Thrown out of the USSR by officials who suspected him of encouraging the wife of an emigre to leave the country, Reddaway soon did seemingly as much as any outsider could to distribute and publicize samizdat: “I saw my job as doing what nobody else did on a regular basis: reporting on and disseminating as rapidly as possible the dissident information of various kinds that I obtained …”

He also highlighted the plight of the USSR’s ethnic and religious minorities, which he recounts by focusing on his efforts for Ukrainians, Jews and Crimean Tatars. He concentrated also on the USSR’s and now Russia’s misuse of psychiatry to institutionalize ordinary people whose only mental illness is resistance to arbitrary laws.

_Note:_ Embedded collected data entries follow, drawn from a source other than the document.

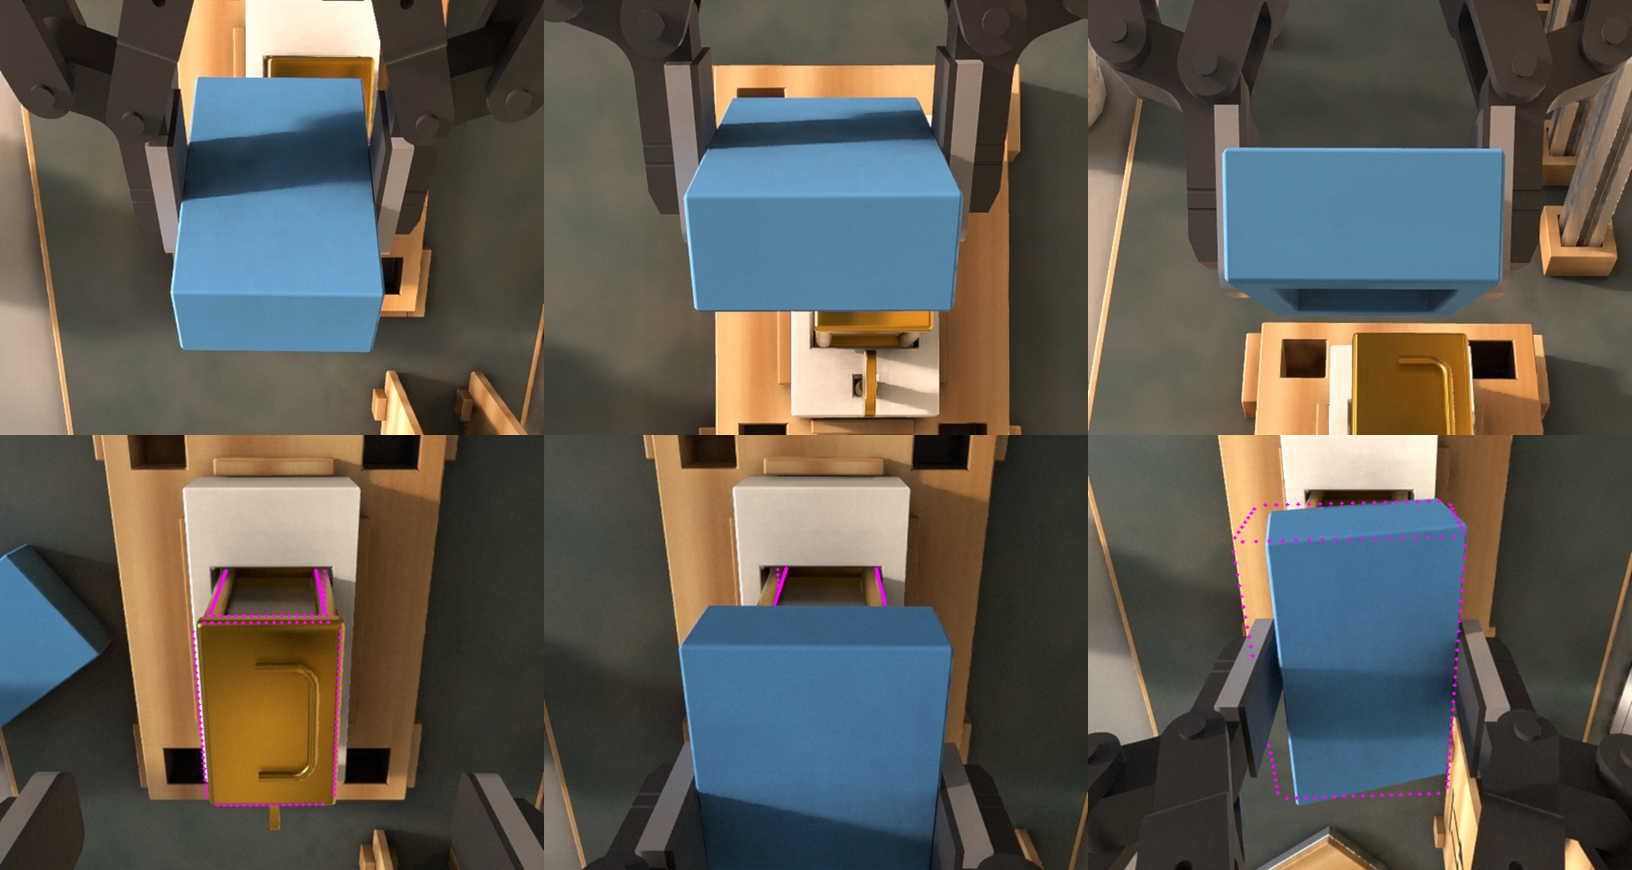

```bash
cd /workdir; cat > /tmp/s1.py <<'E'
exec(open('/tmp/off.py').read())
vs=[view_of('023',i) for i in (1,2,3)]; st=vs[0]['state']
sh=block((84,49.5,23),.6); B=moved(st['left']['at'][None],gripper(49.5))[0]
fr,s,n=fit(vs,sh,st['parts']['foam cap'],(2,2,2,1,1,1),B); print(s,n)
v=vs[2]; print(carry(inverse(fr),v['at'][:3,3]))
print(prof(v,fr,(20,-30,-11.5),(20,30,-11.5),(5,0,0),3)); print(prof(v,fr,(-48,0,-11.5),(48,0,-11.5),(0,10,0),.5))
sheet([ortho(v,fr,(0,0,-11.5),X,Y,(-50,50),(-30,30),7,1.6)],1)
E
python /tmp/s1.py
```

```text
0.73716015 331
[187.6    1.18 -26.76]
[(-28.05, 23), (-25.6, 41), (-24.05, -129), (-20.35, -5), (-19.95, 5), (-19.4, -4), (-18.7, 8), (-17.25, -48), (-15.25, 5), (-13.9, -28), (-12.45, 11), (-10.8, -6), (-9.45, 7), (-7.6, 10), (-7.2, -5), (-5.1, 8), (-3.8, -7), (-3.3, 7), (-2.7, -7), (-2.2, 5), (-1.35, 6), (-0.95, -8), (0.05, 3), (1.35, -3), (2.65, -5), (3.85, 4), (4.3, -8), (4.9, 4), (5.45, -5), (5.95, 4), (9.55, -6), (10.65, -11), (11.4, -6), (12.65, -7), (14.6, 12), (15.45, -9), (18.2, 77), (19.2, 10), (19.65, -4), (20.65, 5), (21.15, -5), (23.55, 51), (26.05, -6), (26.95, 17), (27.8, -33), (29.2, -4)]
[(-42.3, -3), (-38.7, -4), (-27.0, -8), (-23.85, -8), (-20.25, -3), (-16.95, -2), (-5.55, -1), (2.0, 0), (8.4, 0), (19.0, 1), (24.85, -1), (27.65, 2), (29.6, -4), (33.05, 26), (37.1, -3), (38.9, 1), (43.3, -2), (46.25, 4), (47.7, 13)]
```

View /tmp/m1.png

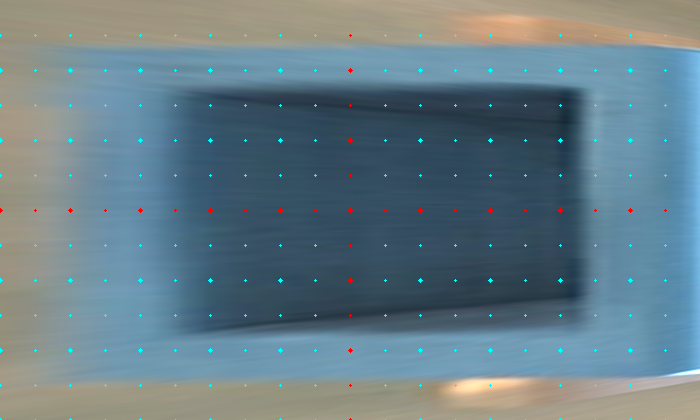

He was finally able to return to the USSR in 1988 during Gorbachev’s years of perestroika and see again the country and meet some of the dissidents his publicity and advocacy had helped.

The writing of this memoir is neat, efficient, factual, careful but close-lipped, and interesting but never exciting. Reddaway, now retired from academia and the Kennan Institute in Washington, DC, presents, in large part, a review rather than a narrative, summations rather than dramatizations. One can almost see him checking off his voluminous curriculum vitae.

Reddaway is, somehow, modest about his large role (a decidedly British approach) and distributes praise and thanks to numerous fellow activists and of course the dissidents, among them Andrei Sakharov. The book’s theme, as he concludes, concerns “the rise, despite official persecution, of independent thinking and action over a period of nearly thirty years.”